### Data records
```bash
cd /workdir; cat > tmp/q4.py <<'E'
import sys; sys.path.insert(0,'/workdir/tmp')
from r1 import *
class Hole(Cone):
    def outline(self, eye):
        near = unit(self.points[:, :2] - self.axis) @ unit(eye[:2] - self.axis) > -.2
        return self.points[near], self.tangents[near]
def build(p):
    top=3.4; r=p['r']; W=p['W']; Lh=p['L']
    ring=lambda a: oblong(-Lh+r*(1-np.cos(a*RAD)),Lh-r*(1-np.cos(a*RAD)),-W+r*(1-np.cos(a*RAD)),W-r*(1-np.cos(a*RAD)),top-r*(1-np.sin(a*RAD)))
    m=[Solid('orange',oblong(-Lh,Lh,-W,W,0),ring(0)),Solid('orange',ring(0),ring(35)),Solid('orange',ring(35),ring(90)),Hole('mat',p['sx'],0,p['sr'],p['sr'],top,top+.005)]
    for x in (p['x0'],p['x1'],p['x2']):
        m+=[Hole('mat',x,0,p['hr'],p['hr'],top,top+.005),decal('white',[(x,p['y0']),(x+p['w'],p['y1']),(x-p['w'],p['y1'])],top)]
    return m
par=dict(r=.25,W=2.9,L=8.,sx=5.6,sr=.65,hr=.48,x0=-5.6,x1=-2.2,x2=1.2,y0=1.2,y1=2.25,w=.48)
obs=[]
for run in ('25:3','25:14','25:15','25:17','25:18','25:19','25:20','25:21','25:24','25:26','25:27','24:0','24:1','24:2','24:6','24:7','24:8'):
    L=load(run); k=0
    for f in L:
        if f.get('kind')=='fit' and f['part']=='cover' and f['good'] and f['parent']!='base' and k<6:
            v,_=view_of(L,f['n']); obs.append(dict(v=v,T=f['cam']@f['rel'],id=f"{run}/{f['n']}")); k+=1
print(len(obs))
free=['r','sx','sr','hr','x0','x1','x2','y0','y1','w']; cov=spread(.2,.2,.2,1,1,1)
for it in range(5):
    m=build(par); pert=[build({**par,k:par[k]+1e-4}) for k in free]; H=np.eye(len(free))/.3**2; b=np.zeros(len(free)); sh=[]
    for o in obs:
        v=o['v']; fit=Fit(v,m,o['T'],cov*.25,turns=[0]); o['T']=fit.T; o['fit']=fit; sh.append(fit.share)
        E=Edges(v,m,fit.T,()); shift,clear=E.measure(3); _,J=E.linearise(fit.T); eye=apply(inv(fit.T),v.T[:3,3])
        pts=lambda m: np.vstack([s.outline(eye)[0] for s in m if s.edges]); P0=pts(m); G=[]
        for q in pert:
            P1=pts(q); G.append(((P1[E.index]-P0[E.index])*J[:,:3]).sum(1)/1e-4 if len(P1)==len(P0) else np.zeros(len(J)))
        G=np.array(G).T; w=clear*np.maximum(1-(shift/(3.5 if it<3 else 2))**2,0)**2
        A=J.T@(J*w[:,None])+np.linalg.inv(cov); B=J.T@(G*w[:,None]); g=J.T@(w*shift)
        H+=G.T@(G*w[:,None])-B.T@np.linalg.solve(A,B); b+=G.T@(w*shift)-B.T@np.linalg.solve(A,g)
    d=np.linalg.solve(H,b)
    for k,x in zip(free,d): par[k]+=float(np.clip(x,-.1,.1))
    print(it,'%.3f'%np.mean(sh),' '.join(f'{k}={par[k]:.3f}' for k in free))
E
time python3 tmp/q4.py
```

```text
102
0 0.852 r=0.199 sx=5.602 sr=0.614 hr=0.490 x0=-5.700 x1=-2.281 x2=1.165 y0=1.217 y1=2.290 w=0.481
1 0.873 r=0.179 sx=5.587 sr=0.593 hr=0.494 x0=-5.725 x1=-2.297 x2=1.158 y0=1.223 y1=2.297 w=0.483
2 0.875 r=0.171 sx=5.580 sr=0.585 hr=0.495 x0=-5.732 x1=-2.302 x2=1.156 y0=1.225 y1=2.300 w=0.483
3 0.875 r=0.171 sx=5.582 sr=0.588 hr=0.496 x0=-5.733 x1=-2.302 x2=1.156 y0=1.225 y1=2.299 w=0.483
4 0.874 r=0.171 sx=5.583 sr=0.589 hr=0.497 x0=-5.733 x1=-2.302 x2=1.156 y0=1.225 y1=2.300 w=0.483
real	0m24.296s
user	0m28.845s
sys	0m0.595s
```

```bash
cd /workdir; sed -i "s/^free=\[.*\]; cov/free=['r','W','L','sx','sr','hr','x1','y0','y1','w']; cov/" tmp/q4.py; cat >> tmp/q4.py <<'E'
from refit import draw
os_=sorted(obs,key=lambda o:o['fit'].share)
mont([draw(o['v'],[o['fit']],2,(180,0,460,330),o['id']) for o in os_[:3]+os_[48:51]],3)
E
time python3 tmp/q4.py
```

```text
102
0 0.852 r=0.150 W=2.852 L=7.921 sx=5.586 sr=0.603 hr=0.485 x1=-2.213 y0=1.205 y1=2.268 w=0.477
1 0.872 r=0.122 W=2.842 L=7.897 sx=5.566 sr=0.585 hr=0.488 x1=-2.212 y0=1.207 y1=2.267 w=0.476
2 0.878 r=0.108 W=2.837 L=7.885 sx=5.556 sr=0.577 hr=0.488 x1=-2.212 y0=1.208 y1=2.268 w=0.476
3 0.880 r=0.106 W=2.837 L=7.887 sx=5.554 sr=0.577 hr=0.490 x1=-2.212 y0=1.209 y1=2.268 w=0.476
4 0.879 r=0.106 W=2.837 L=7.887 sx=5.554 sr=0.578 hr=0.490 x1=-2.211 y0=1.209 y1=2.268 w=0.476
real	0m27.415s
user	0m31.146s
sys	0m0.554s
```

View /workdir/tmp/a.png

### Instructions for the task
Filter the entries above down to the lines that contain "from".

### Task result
from r1 import *
from refit import draw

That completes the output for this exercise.